Fiz como se o texto dissesse: Eu (esse conjunto de palavras que você está
lendo) não sou um cachimbo; me comportei como se houvesse duas posições
simultâneas e bem separadas uma da outra, no interior do mesmo espaço: a da figura e a do texto. Mas omiti que,
de um ao outro, um liame subtil, instável, ao mesmo tempo insistente e incerto,
estava assinalado. E estava assinalado pela palavra isto. É preciso,
portanto, admitir entre a figura e o texto toda uma série de cruzamentos; ou,
antes, de um ao outro, ataques lançados, flechas atiradas contra o alvo
adverso, trabalhos que solapam e destroem, golpes de lança e feridas, uma
batalha. Por exemplo: isto (este desenho que vocês estão
vendo, cuja forma sem dúvida reconhecem e do qual acabo de desatar os liames
caligráficos) não é (não é substancialmente ligado a..., não é constituído
por..., não recobre a mesma matéria que...) um cachimbo (quer dizer, essa palavra pertencente à sua linguagem,
feita de sonoridades que pode pronunciar-se e cujas letras que lê neste momento
traduzem). Isto não é um cachimbo pode, portanto, ser lido assim: mas, ao mesmo
tempo, esse mesmo texto enuncia uma coisa completamente diferente: isto
(este enunciado que você vê se dispôr sob seus olhos numa linha de elementos
descontínuos, e do qual isto é ao mesmo tempo o designante e a primeira
palavra) não é (não poderia equivaler nem se substituir a..., não
poderia representar adequadamente...) um
cachimbo (um desses objectos que você pode ver lá, acima do texto, uma figura
possível, intercambiável, anónima, portanto inacessível a qualquer nome).
Então,
é preciso ler: ora, no total, aparece facilmente que o enunciado de Magritte é
negado pela imediata e recíproca dependência do desenho do cachimbo e do texto
por meio do qual se pode nomear esse mesmo cachimbo. Designar e desenhar não
se superpõem, salvo no jogo caligráfico que ronda por trás do conjunto e que é
conjurado ao mesmo tempo pelo texto, pelo desenho e por sua actual separação.
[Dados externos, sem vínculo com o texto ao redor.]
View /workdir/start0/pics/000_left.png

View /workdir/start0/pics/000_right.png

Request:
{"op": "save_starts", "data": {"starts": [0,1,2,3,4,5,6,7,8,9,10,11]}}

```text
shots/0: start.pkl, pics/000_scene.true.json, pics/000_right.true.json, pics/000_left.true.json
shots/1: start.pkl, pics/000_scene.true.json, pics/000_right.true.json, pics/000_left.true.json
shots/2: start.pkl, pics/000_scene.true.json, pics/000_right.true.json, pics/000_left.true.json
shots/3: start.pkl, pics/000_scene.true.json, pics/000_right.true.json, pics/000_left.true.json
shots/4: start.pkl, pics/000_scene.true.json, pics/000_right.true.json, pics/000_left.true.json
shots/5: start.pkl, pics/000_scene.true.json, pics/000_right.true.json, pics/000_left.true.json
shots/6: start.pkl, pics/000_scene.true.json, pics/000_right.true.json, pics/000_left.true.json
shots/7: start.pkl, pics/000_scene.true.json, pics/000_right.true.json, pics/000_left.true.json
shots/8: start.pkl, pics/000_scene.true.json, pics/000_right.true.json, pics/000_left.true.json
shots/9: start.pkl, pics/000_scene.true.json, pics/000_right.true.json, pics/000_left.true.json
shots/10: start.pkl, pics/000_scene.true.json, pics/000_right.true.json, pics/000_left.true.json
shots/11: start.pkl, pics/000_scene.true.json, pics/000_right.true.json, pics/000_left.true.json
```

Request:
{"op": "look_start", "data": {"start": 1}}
Daí a terceira função do enunciado. Isto (este conjunto constituído por
um cachimbo em estilo caligráfico e por um texto desenhado) não é
(é incompatível com...) um cachimbo (este
elemento misto que depende ao mesmo tempo do discurso e da imagem, e cujo jogo,
verbal e visual, do caligrama, queria fazer surgir o ambíguo ser)». In
Michel Foucault, Isto Não é Um Cachimbo, Editora Paz e Terra, 1973, tradução de
Jorge Coli, 1989/2004, ISBN 978-857-753-031-1.